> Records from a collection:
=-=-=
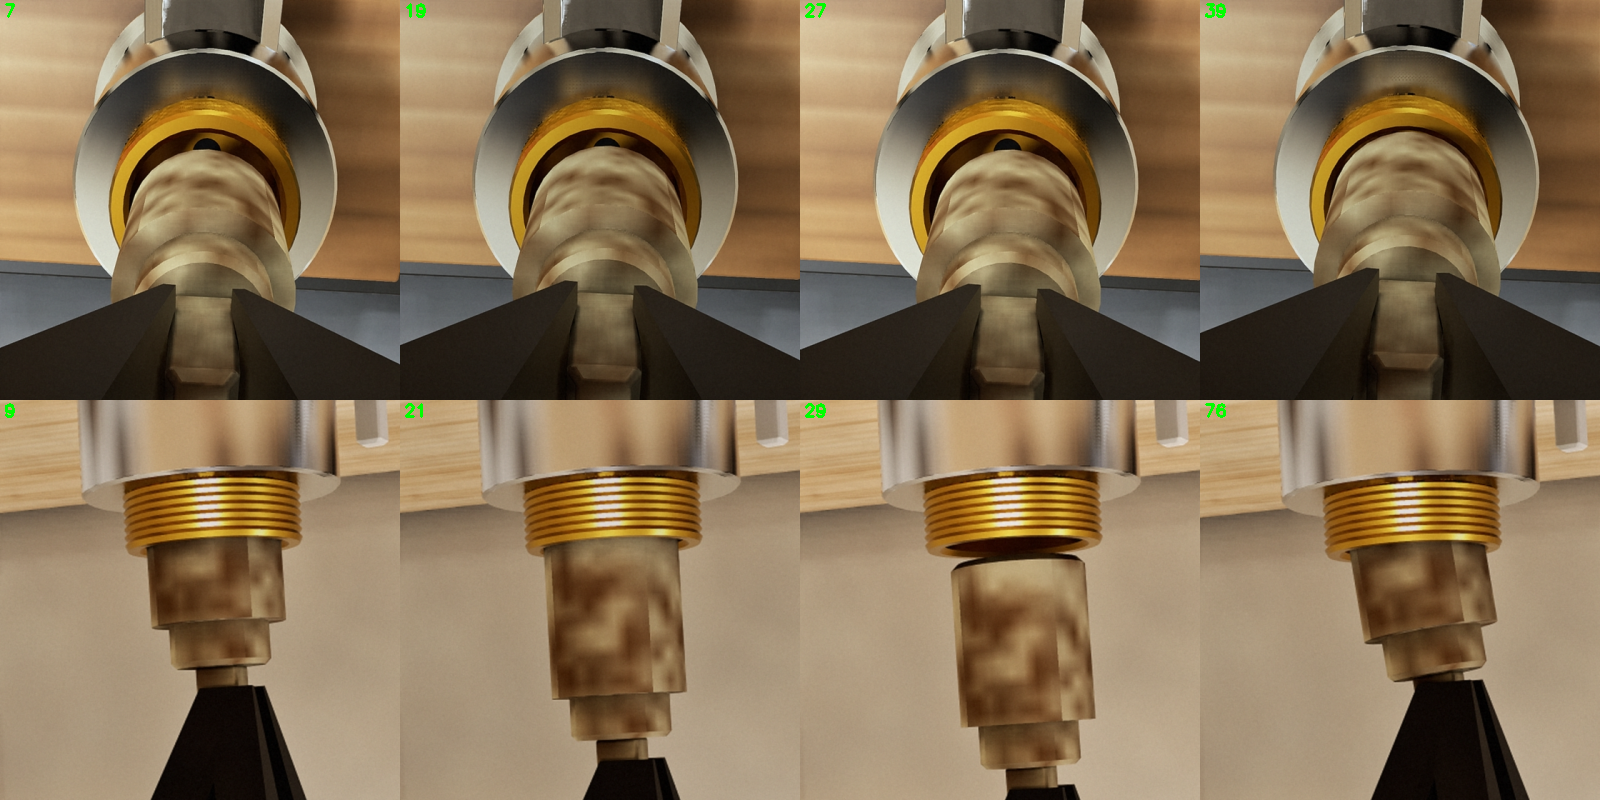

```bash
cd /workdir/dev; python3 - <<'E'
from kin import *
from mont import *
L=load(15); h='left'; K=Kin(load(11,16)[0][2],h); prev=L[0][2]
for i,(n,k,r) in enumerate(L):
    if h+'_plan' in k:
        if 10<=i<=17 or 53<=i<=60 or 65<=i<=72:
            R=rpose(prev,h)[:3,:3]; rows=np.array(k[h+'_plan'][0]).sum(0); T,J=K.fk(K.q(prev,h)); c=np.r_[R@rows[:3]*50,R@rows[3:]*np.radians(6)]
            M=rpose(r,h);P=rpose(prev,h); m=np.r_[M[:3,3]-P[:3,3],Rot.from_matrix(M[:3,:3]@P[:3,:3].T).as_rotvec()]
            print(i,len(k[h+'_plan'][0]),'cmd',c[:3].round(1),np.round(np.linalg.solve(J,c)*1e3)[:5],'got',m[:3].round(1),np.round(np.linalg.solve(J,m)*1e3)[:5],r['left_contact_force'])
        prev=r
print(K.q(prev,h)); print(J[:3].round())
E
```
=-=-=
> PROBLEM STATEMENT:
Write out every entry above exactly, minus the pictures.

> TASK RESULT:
```bash
cd /workdir/dev; python3 - <<'E'
from kin import *
from mont import *
L=load(15); h='left'; K=Kin(load(11,16)[0][2],h); prev=L[0][2]
for i,(n,k,r) in enumerate(L):
    if h+'_plan' in k:
        if 10<=i<=17 or 53<=i<=60 or 65<=i<=72:
            R=rpose(prev,h)[:3,:3]; rows=np.array(k[h+'_plan'][0]).sum(0); T,J=K.fk(K.q(prev,h)); c=np.r_[R@rows[:3]*50,R@rows[3:]*np.radians(6)]
            M=rpose(r,h);P=rpose(prev,h); m=np.r_[M[:3,3]-P[:3,3],Rot.from_matrix(M[:3,:3]@P[:3,:3].T).as_rotvec()]
            print(i,len(k[h+'_plan'][0]),'cmd',c[:3].round(1),np.round(np.linalg.solve(J,c)*1e3)[:5],'got',m[:3].round(1),np.round(np.linalg.solve(J,m)*1e3)[:5],r['left_contact_force'])
        prev=r
print(K.q(prev,h)); print(J[:3].round())
E
```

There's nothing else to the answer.